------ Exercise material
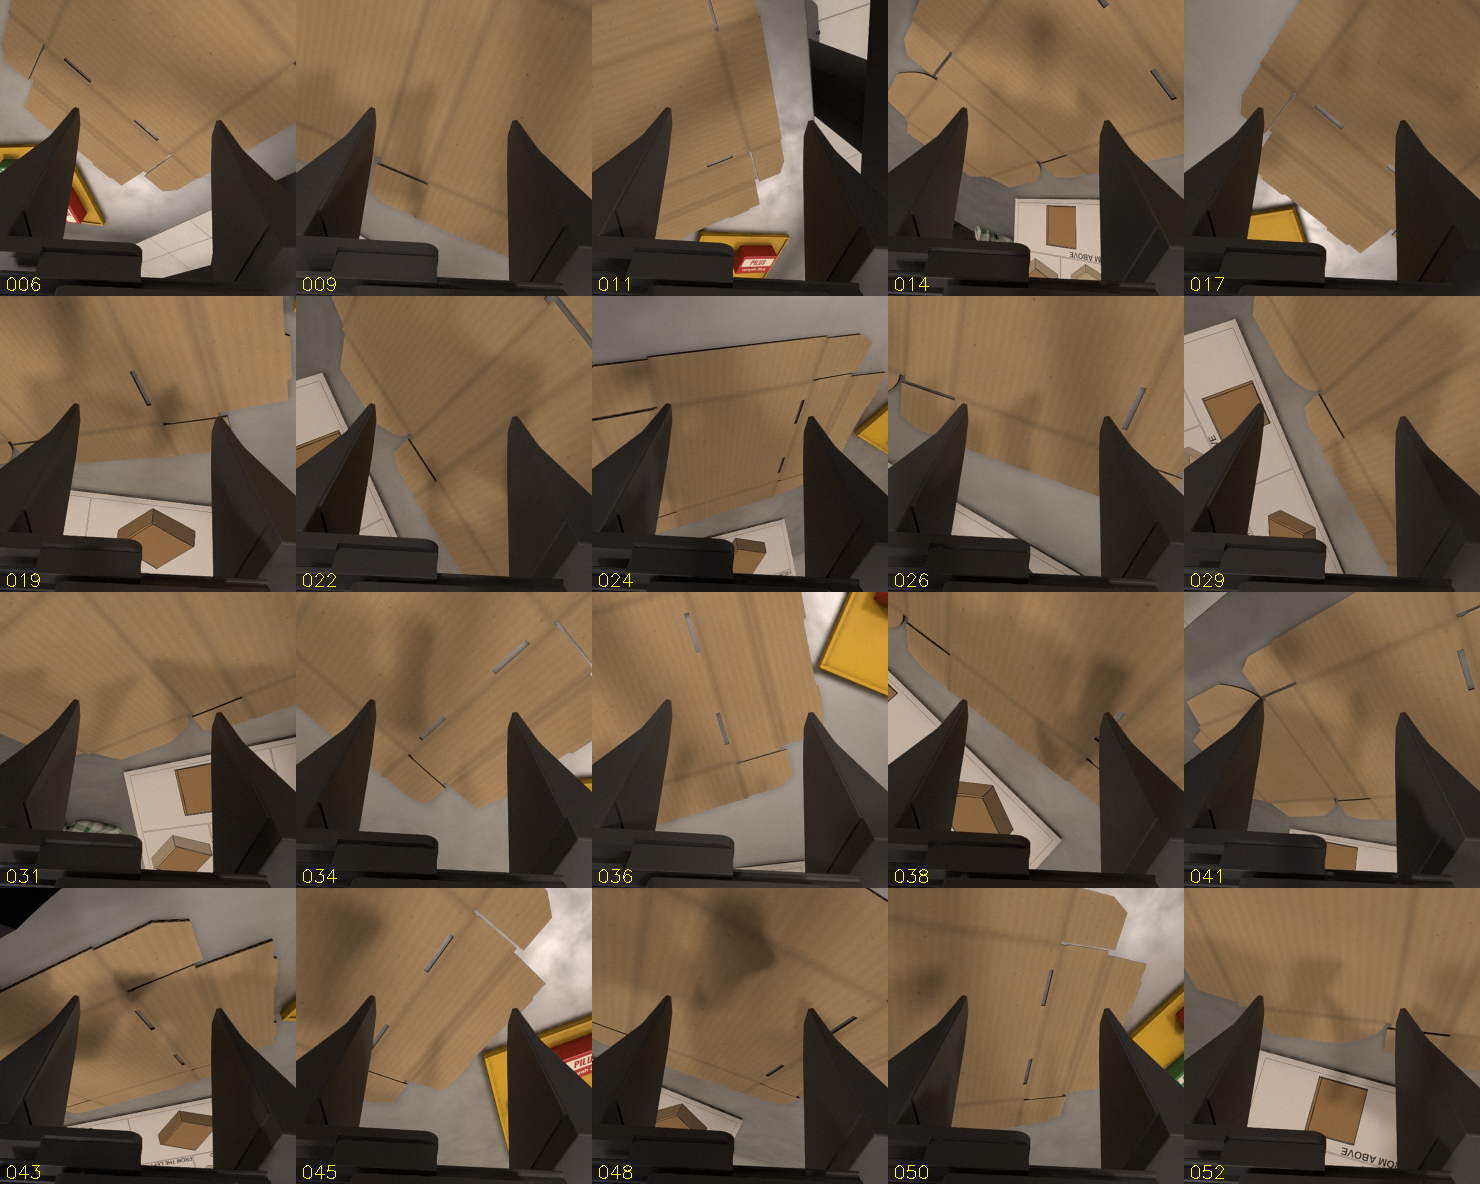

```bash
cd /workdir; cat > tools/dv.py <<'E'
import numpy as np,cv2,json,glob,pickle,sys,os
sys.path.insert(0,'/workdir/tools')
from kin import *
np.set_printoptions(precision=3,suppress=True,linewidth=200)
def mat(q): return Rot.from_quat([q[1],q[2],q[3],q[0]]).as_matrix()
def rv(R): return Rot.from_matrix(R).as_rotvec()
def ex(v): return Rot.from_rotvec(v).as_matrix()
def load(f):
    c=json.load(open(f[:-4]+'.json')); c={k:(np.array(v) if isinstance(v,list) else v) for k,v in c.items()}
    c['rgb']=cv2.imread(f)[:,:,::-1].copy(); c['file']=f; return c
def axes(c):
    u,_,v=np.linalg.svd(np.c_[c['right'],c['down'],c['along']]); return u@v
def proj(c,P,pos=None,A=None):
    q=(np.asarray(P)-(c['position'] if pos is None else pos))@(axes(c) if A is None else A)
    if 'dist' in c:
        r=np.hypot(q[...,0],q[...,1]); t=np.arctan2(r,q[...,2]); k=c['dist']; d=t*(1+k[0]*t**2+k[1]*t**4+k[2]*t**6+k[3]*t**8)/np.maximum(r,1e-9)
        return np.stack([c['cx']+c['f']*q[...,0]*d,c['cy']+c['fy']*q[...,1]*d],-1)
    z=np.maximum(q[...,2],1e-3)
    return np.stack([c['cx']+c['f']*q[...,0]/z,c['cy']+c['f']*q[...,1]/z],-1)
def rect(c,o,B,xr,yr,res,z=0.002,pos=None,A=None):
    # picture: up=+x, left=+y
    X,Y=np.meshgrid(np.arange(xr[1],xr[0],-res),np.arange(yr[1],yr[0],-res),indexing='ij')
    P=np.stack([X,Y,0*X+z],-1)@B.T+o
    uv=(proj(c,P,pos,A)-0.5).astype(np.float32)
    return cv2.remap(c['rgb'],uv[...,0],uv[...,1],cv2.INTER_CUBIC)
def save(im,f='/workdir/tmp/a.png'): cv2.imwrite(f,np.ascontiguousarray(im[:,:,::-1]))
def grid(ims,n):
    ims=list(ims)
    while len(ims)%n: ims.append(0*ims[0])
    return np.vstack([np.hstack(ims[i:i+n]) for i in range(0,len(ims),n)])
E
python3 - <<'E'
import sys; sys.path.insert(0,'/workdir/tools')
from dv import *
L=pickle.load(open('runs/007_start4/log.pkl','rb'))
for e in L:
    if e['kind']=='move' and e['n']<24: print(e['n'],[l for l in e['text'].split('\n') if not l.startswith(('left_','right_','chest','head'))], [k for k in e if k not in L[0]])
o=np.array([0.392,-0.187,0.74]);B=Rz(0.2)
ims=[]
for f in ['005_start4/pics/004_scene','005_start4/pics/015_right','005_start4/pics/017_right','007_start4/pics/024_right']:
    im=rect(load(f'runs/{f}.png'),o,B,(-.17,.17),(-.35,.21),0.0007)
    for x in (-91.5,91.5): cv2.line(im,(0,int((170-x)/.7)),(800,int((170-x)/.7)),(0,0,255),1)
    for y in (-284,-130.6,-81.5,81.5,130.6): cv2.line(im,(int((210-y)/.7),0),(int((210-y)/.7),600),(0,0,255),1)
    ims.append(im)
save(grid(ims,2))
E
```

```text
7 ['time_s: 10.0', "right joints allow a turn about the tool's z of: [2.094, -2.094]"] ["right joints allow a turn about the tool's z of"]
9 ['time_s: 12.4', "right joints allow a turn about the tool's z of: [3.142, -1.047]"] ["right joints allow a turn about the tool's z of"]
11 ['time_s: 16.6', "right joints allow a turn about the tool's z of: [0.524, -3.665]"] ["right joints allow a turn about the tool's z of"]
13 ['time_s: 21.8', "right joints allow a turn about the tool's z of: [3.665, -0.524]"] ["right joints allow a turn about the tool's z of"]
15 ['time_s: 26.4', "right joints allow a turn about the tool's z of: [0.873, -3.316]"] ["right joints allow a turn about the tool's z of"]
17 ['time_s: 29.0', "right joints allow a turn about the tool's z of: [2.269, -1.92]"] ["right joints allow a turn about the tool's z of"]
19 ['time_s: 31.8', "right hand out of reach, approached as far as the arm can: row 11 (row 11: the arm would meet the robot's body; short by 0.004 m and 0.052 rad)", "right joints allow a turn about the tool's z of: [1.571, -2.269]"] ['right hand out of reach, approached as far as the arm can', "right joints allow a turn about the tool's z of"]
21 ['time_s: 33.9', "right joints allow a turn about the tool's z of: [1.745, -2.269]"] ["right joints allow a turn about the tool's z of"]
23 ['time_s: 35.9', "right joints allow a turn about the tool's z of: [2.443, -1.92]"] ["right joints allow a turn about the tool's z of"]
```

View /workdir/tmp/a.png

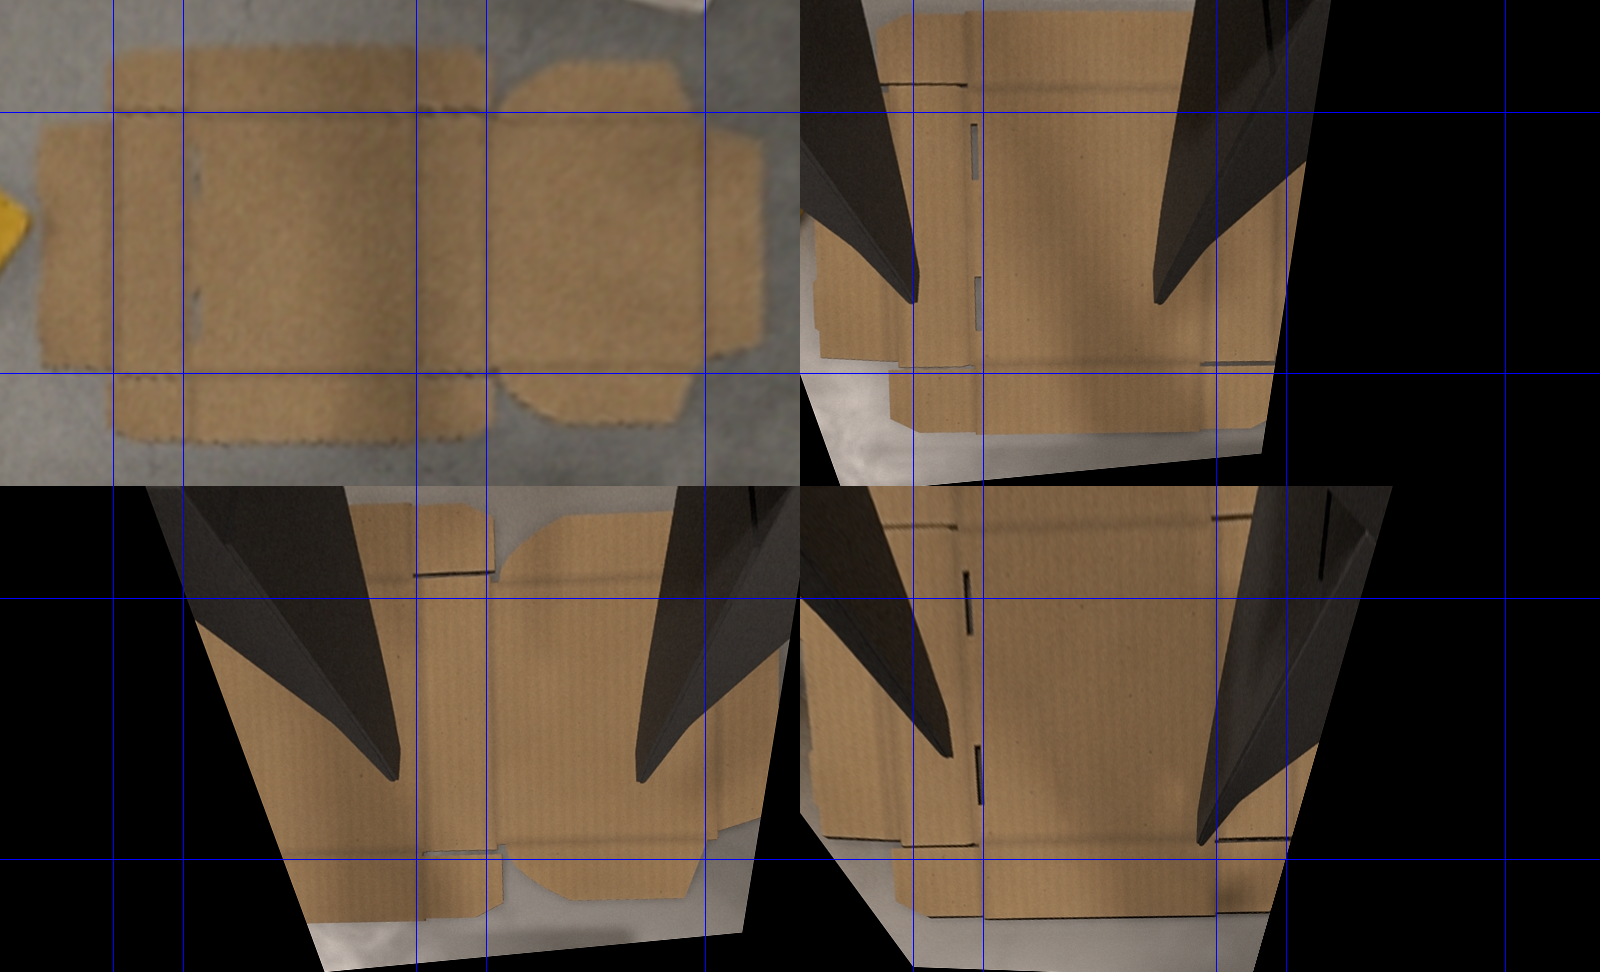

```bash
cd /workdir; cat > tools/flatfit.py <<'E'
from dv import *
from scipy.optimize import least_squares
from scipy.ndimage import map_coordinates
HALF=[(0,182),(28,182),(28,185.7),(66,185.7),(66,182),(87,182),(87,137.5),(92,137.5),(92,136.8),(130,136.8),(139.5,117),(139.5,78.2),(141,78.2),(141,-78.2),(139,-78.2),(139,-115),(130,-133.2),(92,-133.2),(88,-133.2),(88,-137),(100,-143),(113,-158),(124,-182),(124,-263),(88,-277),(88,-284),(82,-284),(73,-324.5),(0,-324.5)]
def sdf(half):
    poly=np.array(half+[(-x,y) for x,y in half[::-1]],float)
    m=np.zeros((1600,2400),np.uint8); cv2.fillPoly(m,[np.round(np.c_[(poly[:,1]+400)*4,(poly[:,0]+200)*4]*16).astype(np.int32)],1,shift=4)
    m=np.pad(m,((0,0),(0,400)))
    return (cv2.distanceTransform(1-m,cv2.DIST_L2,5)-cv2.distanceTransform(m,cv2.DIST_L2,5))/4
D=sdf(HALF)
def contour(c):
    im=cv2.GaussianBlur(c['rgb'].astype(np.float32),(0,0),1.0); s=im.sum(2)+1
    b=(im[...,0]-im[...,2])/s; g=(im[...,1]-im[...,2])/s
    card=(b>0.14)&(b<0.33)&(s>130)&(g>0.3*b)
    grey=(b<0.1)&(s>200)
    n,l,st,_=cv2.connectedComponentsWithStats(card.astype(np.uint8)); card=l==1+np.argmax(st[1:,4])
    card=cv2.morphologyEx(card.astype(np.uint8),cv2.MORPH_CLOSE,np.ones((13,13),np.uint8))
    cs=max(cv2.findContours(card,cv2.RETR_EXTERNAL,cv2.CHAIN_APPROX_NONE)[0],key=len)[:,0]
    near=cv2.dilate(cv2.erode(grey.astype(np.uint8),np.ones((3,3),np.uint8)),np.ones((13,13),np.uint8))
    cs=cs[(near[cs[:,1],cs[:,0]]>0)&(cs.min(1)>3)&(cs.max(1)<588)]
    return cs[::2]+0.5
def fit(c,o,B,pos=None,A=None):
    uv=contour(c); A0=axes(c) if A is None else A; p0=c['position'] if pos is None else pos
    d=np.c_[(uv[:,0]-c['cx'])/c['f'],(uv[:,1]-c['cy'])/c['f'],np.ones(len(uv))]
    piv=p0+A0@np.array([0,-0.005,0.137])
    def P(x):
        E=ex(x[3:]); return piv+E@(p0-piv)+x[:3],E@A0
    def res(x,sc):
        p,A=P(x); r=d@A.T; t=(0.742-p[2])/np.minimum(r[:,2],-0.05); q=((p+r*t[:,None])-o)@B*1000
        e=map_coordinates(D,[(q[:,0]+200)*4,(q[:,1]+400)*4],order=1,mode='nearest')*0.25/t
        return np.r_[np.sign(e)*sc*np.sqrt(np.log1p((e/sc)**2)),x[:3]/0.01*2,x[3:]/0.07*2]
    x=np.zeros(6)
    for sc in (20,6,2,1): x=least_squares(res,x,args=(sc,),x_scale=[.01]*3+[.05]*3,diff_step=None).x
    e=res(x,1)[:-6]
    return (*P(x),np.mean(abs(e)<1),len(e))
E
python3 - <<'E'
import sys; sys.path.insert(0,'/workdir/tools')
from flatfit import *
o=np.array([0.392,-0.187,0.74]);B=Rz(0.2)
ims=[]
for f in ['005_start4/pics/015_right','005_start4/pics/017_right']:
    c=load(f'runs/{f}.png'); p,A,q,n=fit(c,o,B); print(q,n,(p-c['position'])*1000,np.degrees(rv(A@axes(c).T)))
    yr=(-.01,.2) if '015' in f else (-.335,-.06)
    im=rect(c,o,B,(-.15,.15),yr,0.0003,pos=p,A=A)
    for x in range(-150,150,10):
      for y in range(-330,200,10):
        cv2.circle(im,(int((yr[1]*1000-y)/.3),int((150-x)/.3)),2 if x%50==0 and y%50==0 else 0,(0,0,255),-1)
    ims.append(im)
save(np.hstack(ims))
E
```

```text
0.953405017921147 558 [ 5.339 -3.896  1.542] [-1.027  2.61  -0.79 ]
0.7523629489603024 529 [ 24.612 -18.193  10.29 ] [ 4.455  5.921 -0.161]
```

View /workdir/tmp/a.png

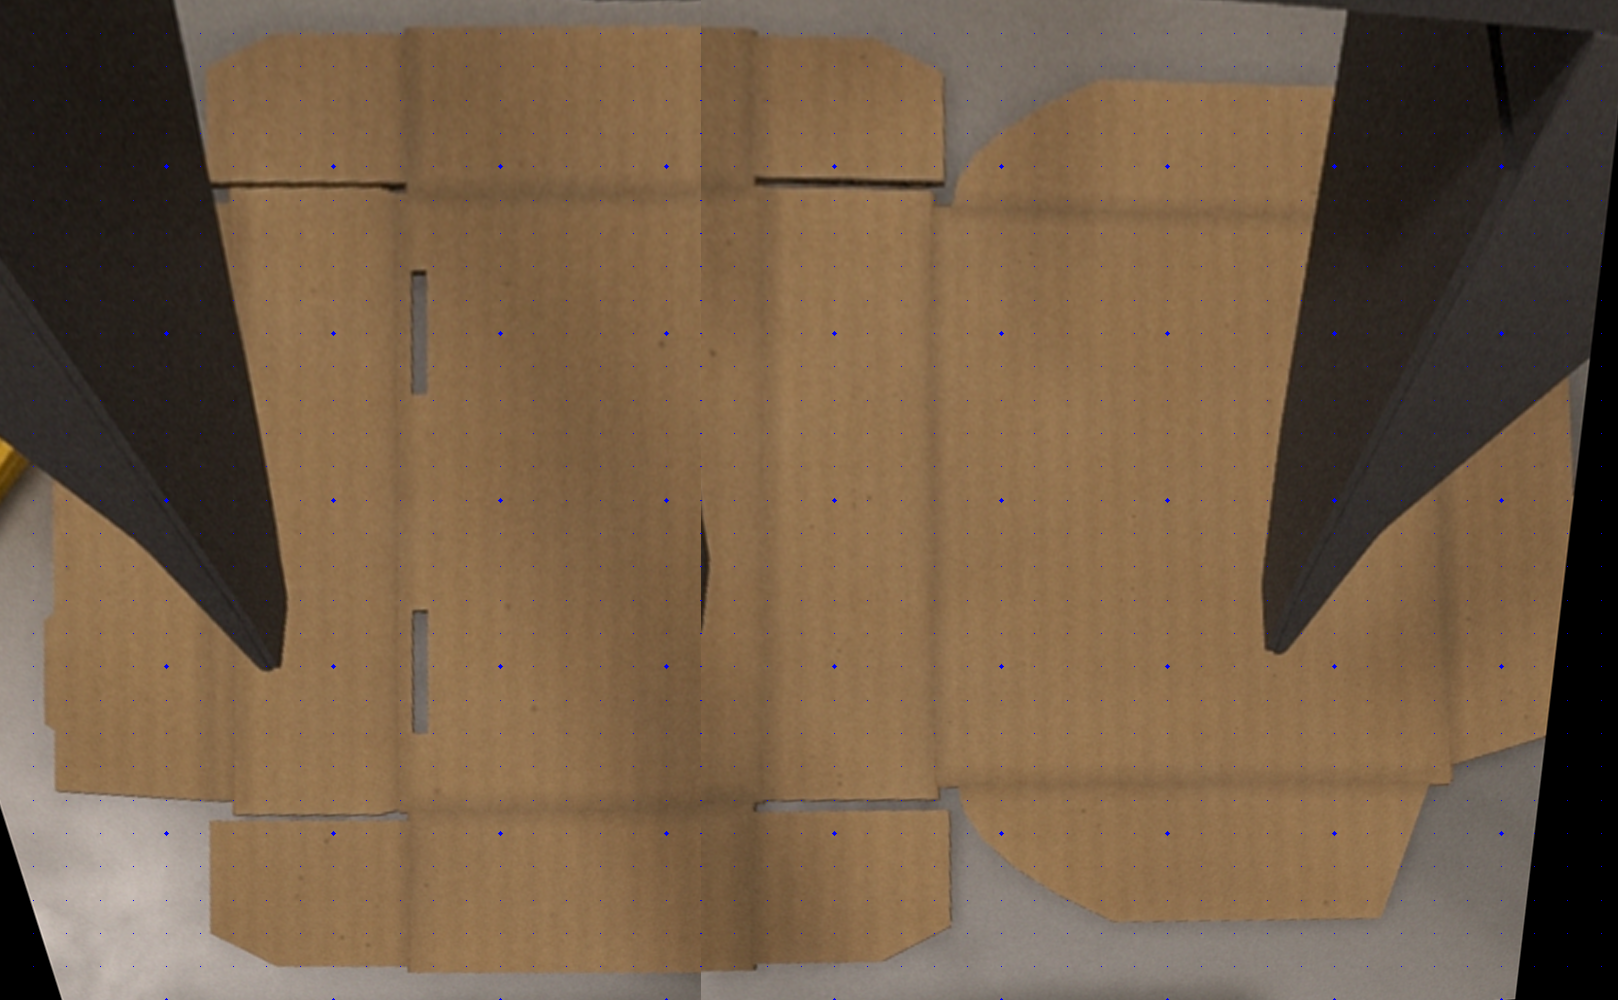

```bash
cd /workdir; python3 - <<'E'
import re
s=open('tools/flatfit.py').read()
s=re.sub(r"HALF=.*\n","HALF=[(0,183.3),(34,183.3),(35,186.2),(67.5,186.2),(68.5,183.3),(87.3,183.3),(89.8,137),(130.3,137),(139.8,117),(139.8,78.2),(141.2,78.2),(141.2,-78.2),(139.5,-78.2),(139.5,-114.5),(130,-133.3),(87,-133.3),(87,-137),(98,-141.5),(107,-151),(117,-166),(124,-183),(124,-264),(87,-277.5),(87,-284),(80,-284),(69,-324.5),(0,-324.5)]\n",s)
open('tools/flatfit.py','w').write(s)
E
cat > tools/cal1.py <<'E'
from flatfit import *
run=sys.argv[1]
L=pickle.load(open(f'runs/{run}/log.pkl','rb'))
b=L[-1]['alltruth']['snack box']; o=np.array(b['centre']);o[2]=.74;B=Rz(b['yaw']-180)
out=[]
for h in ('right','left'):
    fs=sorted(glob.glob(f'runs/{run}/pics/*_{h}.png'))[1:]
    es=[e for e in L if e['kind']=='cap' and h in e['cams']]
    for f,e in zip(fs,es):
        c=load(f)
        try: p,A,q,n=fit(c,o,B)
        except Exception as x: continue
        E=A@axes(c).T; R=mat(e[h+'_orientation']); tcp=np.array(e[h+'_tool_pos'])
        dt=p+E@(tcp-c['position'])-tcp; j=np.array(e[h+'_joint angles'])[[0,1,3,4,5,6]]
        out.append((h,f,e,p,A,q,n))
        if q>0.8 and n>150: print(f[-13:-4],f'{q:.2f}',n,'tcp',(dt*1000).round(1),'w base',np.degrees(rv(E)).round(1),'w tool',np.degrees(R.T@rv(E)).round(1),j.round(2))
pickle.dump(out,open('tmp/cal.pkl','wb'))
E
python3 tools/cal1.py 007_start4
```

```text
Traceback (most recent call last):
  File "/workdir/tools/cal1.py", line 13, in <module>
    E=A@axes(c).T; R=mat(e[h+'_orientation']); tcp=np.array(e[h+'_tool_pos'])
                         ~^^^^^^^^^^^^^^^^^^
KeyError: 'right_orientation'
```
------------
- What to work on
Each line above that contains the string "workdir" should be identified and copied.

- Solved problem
cd /workdir; cat > tools/dv.py <<'E'
sys.path.insert(0,'/workdir/tools')
def save(im,f='/workdir/tmp/a.png'): cv2.imwrite(f,np.ascontiguousarray(im[:,:,::-1]))
import sys; sys.path.insert(0,'/workdir/tools')
View /workdir/tmp/a.png
cd /workdir; cat > tools/flatfit.py <<'E'
import sys; sys.path.insert(0,'/workdir/tools')
View /workdir/tmp/a.png
cd /workdir; python3 - <<'E'
  File "/workdir/tools/cal1.py", line 13, in <module>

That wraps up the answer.